Affameur ? Il faut le rappeler, pour commencer. Déjà avec le prétendu "Journal de voyage" du personnage, un mot d'ordre sous-jacent est propagé en toute impunité : celui de la responsabilité du Nord dans les malheurs du Sud. En l'occurrence la faute de la misère latino-américaine incomberait principalement aux États-Unis, et secondairement bien sûr aux oligarchies locales supposées de connivence avec l'impérialisme. Ce sophisme envahissant n'est presque jamais démonté. Or il prétend justifier la "révolte" des "jeunes", des "patriotes", des hommes de "justice" et de "liberté", voire même la "théologie" de la "libération" : autant de concepts manipulés, autant de slogans mensongers, autant de nécessaires guillemets.
S'agissant de Cuba rien de plus faux que de parler d'une éventuelle arriération antérieurement à l'arrivée du castrisme : La Havane, jusqu'en 1959 aura été une des capitales les plus évoluées et les plus prospères du Continent américain. Si elle s'est trouvée réduite à l'état de délabrement et de ruine, de prostitution et de saleté qui la caractérise aujourd'hui, la faute n'en incombe certainement pas au malheureux Fulgencio Batista mais aux équipes staliniennes. Idem pour l'Argentine d'ailleurs, pays fort riche avant de tomber sous la coupe du péronisme.
Exploiteur et oppresseur, ce régime le doit notamment à Guevara ministre calamiteux de l'Industrie qui, le premier, proclama l'interdiction du droit de grève des ouvriers, au nom de ce que ce fils de bourgeois, étudiant raté en médecine, appelait le socialisme.
Le film de Steven Soderbergh, de pure propagande castriste, officiellement agréé par ce régime liberticide n'innove pas vraiment. Il reprend tous les poncifs du mythe, en les portant simplement à une puissance supérieure.
Commençons par l'épisode final de la première partie : il prétend relater, et magnifier la bataille de Santa Clara du 28 décembre 1958, un épisode surfait, dont les "terribles combats" ont fait en tout et pour tout un mort unique : le jeune militant "El Vaquerito", tombé pour avoir stupidement paradé devant les mitrailleuses adverses ! Il serait bon de souligner aussi que ni le "Che" ni sa future épouse ne semblent y avoir participé.
On pourrait considérer cette anecdote pour un point de détail s'il ne s'agissait pas, pour la propagande du régime communiste actuel de surestimer les aspects qui l'arrangent dans la légende dorée de l'opposition au gouvernement de Batista. Il faut faire accroire que le "Mouvement du 26 juillet" et les "barbudos" de la Sierra Maestra détenaient en quelque sorte une légitimité populaire intrinsèque, éclipsant les démocrates de l'époque et justifiant, ou prétendant expliquer, que pendant des décennies la dictature de Castro n'ait même pas jugé nécessaire de faire semblant de procéder à des élections, sans que pratiquement personne ne proteste dans le monde et surtout pas en France.
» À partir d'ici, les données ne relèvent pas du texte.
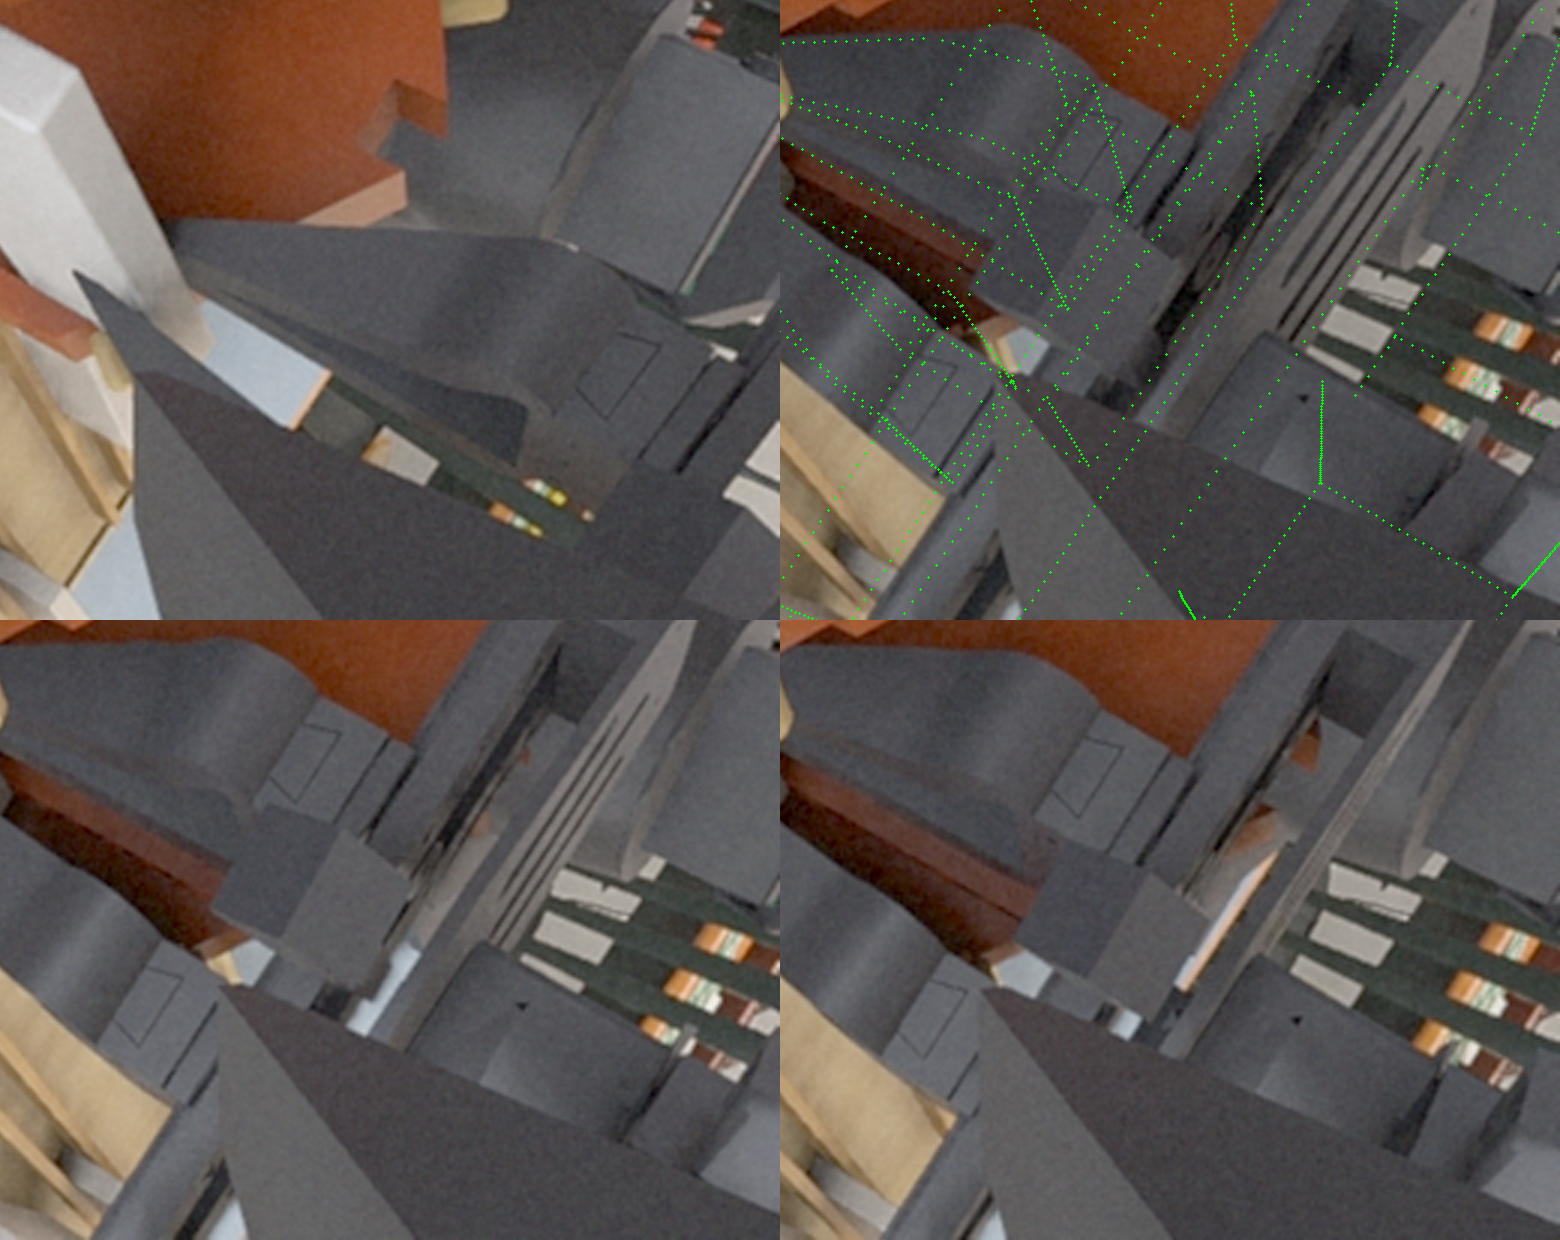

Le film pose l'hypothèse que les victimes de la répression castriste et guevariste auraient pu être condamnées par de vrais tribunaux, de vrais juges, ou même des faux. La réalité va complètement contre cette légende rose. Guevara avait adopté la formule : "ne traînez pas pour dicter les sentences, ceci est une révolution, n’utilisez pas les méthodes légales bourgeoises, les preuves sont secondaires. Il faut procéder par conviction. C’est une bande de criminels, d’assassins… Si je le pouvais, je prendrais une mitrailleuse et ta, ta, ta…"
On présente aussi ce personnage comme une sorte de héros romantique, violent certes mais attachant. Sa révolution procéderait d'un "immense acte d'amour mal investi". Contresens absolu. Le sentiment de haine l'habitait probablement en permanence, mais, bien plus, sa démarche se voulait à l'écart de toute forme de sentimentalisme.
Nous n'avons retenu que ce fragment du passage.